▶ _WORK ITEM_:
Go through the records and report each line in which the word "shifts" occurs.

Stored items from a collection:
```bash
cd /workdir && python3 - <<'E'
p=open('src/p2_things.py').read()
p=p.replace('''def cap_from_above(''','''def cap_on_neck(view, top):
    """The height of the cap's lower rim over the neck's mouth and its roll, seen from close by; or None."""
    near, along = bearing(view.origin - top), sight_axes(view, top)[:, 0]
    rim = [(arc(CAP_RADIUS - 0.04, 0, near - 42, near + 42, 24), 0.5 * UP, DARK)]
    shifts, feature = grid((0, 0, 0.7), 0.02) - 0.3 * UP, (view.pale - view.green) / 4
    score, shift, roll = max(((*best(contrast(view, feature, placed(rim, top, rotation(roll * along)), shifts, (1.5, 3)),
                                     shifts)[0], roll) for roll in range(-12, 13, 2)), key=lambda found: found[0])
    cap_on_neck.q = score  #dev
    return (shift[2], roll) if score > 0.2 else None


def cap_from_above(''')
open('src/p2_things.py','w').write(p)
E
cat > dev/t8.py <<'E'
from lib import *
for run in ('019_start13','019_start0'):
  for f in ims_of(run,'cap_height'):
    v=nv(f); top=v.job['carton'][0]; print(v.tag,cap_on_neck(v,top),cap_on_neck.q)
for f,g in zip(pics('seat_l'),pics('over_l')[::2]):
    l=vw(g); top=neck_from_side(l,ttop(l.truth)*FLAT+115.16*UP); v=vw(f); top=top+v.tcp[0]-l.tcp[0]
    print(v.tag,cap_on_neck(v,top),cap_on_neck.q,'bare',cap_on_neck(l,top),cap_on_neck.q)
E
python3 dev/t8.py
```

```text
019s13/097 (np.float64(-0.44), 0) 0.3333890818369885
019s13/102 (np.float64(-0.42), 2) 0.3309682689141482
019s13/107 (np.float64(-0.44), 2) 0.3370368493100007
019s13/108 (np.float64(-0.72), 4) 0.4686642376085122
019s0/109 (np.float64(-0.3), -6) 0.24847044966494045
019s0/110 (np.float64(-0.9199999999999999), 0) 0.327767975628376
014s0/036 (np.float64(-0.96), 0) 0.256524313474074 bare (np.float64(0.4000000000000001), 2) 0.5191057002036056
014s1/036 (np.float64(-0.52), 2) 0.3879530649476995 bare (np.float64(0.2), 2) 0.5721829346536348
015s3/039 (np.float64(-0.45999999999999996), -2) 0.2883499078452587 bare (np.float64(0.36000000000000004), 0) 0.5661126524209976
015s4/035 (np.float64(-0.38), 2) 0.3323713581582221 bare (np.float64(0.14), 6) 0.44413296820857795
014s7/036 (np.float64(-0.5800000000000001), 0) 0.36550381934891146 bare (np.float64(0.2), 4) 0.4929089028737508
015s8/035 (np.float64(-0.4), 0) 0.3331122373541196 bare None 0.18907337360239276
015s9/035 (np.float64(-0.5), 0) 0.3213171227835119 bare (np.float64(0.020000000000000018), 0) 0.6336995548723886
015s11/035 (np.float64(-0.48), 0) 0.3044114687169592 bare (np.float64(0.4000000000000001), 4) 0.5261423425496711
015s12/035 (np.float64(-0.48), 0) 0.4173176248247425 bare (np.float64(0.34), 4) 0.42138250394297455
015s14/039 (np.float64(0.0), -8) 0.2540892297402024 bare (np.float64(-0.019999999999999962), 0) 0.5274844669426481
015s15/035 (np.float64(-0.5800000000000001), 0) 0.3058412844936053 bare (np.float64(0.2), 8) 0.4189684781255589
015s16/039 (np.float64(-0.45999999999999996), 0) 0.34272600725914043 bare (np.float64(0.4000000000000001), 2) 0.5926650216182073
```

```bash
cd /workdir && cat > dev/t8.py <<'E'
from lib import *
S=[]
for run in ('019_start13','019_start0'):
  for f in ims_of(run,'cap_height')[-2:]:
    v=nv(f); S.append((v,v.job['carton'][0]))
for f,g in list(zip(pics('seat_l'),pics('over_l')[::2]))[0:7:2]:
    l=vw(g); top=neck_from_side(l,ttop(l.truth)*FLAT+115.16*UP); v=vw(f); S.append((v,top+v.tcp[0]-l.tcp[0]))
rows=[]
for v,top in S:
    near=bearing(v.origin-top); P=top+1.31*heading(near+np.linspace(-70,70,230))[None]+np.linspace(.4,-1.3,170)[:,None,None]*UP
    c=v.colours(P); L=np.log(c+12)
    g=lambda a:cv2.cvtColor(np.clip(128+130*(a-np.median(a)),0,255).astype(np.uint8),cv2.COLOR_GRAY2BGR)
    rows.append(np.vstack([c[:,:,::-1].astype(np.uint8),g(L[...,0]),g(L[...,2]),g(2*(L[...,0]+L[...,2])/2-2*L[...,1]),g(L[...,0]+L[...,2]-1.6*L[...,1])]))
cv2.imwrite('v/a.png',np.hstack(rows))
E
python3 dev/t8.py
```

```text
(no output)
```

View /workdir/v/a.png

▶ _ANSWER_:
    shifts, feature = grid((0, 0, 0.7), 0.02) - 0.3 * UP, (view.pale - view.green) / 4
    score, shift, roll = max(((*best(contrast(view, feature, placed(rim, top, rotation(roll * along)), shifts, (1.5, 3)),
                                     shifts)[0], roll) for roll in range(-12, 13, 2)), key=lambda found: found[0])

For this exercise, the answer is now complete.